Now we need to select the Leak Checks

Sample Image

Good, at this point as soon as a leak is detected, it will appear in the bottom of Instruments.

4. Let's make the leak happen

Back to the simulator and tap again. The scene will be replaced again.
Go back to Instruments, wait a few seconds and...

Sample Image

Here it is our leak.

Let's expand it.

Sample Image

Instruments is telling us exactly that 8 objects of type Enemy have been leaked.
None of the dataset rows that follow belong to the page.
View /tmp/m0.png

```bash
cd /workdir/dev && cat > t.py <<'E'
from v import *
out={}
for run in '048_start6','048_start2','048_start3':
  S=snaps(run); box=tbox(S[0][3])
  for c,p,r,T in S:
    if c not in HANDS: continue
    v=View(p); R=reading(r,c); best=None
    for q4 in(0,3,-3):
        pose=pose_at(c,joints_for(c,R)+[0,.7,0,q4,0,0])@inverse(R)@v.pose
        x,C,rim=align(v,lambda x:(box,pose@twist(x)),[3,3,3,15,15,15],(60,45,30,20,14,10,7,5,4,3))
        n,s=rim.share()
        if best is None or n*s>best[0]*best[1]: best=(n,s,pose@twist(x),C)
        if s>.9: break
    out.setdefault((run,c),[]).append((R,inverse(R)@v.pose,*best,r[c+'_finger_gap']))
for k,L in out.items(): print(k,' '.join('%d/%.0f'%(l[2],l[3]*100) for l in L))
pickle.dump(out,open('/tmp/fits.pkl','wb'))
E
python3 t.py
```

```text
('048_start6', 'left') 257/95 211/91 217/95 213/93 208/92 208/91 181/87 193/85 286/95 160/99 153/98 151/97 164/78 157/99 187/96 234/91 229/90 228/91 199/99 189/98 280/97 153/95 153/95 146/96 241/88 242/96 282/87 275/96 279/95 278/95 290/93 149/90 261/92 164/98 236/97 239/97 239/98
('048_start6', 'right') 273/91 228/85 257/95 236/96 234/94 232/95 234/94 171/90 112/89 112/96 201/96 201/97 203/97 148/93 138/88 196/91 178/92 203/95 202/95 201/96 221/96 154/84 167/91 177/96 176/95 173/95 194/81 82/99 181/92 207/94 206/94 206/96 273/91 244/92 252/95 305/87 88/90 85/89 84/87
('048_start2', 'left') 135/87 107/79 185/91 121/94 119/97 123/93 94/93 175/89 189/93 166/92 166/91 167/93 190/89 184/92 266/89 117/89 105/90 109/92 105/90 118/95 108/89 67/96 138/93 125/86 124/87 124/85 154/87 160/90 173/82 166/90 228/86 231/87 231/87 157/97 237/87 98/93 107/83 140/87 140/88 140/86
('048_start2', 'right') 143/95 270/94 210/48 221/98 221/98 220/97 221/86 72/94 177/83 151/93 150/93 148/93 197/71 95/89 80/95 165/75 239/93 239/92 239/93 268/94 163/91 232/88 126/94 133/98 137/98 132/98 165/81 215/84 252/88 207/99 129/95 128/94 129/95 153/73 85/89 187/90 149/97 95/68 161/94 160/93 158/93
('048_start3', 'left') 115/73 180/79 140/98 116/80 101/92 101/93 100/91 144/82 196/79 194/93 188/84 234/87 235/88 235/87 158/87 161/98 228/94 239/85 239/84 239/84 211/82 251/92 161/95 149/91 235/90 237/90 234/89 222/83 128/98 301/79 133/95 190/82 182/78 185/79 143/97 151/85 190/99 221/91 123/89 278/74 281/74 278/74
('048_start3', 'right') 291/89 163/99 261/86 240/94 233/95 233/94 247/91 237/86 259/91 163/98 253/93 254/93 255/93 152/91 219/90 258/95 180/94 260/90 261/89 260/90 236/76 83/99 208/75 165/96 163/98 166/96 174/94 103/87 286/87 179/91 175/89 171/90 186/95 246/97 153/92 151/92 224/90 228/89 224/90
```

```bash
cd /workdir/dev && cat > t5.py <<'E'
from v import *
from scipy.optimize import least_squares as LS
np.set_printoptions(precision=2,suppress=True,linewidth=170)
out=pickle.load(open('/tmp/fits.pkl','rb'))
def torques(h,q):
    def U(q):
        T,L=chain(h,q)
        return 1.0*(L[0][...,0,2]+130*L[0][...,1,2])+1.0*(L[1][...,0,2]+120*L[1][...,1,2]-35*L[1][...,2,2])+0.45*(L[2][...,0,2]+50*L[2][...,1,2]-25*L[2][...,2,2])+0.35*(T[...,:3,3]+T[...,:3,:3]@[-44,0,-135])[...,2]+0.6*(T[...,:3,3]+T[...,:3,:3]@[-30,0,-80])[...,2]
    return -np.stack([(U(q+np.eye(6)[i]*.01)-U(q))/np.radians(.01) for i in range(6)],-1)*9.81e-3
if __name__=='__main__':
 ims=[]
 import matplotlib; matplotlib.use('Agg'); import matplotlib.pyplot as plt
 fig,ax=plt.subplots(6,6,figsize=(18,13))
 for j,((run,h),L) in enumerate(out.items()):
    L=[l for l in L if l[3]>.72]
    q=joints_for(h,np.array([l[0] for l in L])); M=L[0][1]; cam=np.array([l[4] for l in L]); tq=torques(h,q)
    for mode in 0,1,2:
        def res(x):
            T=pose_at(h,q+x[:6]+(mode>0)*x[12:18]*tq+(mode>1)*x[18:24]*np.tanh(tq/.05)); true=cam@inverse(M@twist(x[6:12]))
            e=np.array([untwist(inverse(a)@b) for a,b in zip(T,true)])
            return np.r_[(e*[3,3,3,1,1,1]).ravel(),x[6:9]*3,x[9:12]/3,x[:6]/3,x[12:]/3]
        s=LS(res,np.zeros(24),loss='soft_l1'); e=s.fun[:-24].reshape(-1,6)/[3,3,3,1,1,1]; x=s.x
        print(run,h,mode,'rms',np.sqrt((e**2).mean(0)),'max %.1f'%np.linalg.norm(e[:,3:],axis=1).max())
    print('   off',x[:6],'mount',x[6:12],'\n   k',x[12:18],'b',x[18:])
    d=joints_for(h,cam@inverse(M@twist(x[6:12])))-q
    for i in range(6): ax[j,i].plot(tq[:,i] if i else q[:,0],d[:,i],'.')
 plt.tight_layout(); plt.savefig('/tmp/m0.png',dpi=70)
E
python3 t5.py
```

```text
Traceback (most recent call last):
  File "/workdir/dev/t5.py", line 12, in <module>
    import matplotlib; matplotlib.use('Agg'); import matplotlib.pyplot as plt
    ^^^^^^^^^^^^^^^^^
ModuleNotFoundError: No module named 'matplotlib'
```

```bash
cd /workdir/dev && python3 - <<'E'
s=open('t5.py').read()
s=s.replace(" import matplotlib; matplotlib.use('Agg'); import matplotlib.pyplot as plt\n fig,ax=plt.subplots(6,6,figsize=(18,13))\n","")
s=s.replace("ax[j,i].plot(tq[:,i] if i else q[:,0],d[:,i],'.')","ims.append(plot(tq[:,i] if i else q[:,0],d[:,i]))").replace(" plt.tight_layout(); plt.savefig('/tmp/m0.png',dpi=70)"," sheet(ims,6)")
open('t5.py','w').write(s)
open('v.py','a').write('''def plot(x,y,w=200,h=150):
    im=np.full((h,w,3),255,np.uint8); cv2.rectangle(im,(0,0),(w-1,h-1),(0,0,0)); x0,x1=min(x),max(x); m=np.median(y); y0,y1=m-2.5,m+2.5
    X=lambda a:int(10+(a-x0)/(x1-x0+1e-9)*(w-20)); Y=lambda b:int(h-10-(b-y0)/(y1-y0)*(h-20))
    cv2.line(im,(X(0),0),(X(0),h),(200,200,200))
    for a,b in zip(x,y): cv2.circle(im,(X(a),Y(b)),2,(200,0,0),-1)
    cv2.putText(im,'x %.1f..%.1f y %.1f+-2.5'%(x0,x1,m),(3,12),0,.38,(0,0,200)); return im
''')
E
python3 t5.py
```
We can also select the view Cycles and Root and Instrument will show us this

Sample Image

That's our strong retain cycle!

Specifically Instrument is showing 4 Strong Retain Cycles (with a total of 8 Enemy(s) leaked because I tapped the screen of the simulator 4 times).

5. Fixing the problem

Now that we know the problem is the Enemy class, we can go back to our project and fix the issue.

We can simply make the friend property weak.

Let's update the Enemy class.

class Enemy: SKNode {
private let data = Array(0...1_000_000)
weak var friend: Enemy?
...

We can check again to verify the problem is gone.